I seriously hate baby showers. If there was ever a party more meaningless the than a baby shower I have yet to attend. It’s a shower centered around a pregnant lady, so instantly booze is off the table. Sure, some alcohol might be present, but baby showers tend to happen early Sunday afternoons and if I have more than 7 Bud-lite Limes and start declaring my secret love of planning and attending baby showers, I’m the jerk with emotional problems! I don’t get invited to a lot of baby showers… The only thing I can think that would make a baby shower any more unbearable (or slightly bearable… depends on your outlook…) is if an airborne virus hits the city and starts to turn everyone into blood thirsty psychopaths. Now we have a party!

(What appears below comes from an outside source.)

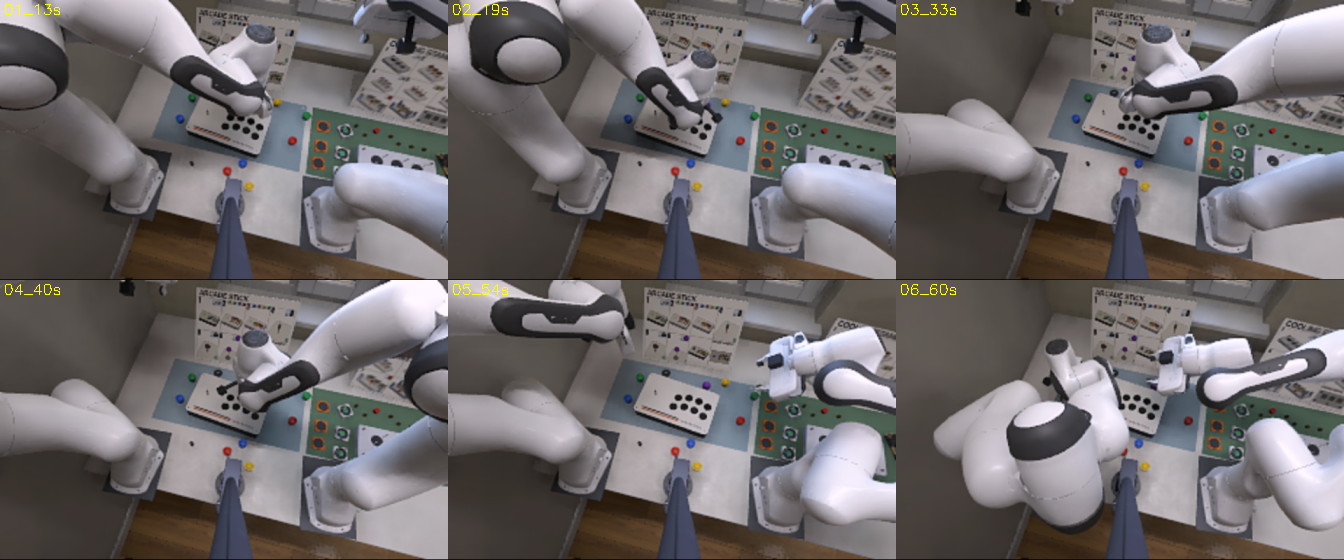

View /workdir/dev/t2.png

Nick (Kurt Ela) is a struggling screenwriter and family man who hasn’t had work in over a year. Fortunately for him, his expecting wife, Mary (Rachel Drummond) has some success as an actress and is able to keep the family a float. Nothing will make you feel more like a provider than your pregnant wife supporting your family financially. Nick and Mary are attending a baby shower for Mary thrown by Mary’s agent with all of Nick and Mary’s friends, a hodge podge of LA stero-types (struggling actors, not so struggling actors… I imagine these 2 groups make up 90% of LA). Not long after the festivities begin, some of the guests suddenly become super aggressive and violent. Holed up in the house and terrorized by a demented party clown, Nick and crew soon realized that a virus is the cause of all the mayhem and things go from
Writer/director Alex Drummond has put everything he has into this film. I mean that literally as well as figuratively. Made on a budget of credit card debt and shit load of favors Drummond delivers a fun and (surprisingly) deep story of a guy who is met with a tremendous situation. Nick just might be the most relatable character I have seen on-screen in years. I am proud to be part of a generation of man-children that have spent the first part of our years on earth with no major challenges (not complaining, just stating a fact.) and Nick is right there with us. He has lived a life of unfulfillment (outside of the loving family!) and now has to rise to the occasion and protect his family. Kurt Ela plays the mild-mannered guy turned virus out break surviorlist so likable it’s impossible not to root for him. His performance is rooted in reality and he reacts exactly as you would think someone would who has to fight a birthday clown infected with a homicidal virus using every day kitchen appliances. You know, something we’ve all done hundreds of times…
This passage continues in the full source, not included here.